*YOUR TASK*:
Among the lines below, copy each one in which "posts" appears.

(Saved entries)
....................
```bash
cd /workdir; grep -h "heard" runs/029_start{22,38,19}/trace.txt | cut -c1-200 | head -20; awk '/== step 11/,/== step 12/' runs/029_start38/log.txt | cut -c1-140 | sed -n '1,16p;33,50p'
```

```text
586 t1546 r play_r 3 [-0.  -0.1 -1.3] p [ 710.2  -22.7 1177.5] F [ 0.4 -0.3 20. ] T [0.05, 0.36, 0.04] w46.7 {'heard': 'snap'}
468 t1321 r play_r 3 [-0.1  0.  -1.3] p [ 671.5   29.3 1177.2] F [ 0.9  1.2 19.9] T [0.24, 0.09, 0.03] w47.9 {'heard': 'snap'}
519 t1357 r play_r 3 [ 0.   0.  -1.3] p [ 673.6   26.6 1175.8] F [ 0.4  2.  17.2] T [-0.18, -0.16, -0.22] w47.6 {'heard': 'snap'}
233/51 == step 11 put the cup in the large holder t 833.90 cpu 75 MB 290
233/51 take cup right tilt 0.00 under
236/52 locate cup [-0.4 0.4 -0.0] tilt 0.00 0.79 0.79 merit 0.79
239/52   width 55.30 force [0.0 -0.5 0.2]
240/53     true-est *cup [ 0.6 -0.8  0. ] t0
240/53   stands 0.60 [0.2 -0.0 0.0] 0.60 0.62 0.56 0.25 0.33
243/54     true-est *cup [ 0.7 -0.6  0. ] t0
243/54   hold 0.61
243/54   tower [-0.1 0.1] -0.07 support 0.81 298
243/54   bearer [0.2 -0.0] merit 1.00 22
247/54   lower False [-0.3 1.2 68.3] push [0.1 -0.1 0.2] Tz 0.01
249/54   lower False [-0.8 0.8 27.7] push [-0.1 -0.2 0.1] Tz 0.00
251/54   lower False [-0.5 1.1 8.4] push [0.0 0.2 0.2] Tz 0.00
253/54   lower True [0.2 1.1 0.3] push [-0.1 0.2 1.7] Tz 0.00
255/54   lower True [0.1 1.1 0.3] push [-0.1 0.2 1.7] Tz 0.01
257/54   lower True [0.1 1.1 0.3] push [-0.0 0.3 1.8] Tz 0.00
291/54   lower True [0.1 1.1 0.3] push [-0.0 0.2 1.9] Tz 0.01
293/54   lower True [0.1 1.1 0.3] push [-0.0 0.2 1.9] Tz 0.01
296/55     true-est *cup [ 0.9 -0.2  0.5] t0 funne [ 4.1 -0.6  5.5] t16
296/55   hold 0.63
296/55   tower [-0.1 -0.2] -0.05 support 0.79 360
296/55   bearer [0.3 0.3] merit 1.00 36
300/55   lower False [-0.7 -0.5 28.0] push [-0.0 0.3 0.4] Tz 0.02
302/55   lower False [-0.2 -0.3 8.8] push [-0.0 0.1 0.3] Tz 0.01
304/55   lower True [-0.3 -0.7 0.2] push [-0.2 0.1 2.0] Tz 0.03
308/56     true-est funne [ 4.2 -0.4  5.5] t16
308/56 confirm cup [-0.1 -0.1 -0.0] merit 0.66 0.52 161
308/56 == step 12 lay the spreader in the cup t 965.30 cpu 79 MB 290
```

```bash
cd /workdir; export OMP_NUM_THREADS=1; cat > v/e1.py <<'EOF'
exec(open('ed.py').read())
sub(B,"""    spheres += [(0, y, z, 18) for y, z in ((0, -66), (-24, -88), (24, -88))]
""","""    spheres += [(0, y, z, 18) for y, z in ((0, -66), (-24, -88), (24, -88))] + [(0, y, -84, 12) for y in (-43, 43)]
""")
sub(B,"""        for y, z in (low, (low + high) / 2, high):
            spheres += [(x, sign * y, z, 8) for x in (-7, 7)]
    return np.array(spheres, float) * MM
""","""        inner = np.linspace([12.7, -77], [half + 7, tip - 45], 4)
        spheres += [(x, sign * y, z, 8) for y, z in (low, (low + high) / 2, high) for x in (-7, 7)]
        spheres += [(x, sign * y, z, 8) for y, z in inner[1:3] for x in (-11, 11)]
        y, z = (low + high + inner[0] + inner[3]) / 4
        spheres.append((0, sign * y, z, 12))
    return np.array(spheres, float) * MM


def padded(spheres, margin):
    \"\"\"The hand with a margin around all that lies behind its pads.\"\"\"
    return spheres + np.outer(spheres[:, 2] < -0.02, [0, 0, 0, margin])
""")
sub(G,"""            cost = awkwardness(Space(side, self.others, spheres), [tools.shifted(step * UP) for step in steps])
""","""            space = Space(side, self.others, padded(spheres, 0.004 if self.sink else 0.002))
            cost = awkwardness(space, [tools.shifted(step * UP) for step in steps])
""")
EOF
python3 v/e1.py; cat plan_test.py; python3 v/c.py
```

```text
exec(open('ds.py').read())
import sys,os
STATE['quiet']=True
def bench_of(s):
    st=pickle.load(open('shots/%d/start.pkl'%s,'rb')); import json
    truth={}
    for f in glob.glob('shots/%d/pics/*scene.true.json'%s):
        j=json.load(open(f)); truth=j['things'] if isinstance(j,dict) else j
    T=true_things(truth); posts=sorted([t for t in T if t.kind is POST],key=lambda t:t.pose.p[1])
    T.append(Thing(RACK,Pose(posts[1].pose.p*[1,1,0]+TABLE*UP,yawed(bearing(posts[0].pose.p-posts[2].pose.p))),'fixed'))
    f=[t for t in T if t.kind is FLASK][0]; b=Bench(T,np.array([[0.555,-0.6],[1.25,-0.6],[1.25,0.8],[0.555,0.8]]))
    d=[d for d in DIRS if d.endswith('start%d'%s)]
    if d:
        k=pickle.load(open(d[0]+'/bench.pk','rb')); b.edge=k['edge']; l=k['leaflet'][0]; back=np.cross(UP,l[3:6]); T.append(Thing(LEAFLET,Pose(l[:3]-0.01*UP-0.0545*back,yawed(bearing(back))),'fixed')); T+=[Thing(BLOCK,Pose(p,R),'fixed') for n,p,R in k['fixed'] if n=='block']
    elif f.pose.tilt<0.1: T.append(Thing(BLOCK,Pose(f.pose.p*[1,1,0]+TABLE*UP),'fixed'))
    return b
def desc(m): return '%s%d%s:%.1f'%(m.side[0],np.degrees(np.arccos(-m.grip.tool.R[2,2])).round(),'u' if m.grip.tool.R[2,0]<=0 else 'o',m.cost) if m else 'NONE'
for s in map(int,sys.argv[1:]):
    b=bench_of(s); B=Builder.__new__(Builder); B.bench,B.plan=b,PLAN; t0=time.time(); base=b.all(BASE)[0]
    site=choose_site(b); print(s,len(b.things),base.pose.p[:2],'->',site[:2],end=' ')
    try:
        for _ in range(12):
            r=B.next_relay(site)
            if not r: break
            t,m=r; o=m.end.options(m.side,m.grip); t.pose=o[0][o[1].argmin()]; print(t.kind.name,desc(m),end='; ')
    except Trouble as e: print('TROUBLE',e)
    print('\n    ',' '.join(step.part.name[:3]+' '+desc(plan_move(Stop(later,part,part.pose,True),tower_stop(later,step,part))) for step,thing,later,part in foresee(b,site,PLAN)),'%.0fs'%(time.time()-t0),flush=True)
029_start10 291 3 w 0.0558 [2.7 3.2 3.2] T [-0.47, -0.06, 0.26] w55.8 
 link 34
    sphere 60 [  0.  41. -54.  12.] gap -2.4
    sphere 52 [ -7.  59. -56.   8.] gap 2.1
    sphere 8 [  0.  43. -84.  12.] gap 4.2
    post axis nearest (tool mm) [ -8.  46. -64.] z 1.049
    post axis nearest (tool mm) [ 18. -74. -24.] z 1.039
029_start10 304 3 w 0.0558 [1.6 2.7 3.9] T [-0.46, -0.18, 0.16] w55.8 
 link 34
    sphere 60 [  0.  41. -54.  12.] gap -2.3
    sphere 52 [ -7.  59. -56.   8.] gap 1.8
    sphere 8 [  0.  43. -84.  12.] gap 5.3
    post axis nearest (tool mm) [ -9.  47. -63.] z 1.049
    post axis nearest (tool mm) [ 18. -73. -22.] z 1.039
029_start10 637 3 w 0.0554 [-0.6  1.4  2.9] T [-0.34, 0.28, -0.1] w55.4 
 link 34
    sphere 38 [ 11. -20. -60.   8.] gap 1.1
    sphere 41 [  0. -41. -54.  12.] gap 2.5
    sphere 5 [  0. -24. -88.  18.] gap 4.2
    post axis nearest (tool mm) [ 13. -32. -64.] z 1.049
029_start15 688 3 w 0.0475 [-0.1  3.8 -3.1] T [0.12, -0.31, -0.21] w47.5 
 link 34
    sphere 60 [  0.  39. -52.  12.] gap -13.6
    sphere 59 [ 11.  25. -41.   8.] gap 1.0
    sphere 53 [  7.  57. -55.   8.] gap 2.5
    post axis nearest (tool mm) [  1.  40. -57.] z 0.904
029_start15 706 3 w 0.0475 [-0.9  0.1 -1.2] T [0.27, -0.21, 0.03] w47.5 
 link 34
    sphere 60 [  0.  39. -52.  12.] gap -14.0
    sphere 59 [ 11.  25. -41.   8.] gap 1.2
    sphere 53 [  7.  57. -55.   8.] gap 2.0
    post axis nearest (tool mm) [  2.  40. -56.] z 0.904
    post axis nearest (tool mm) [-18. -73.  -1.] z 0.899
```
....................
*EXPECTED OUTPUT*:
    T=true_things(truth); posts=sorted([t for t in T if t.kind is POST],key=lambda t:t.pose.p[1])
    T.append(Thing(RACK,Pose(posts[1].pose.p*[1,1,0]+TABLE*UP,yawed(bearing(posts[0].pose.p-posts[2].pose.p))),'fixed'))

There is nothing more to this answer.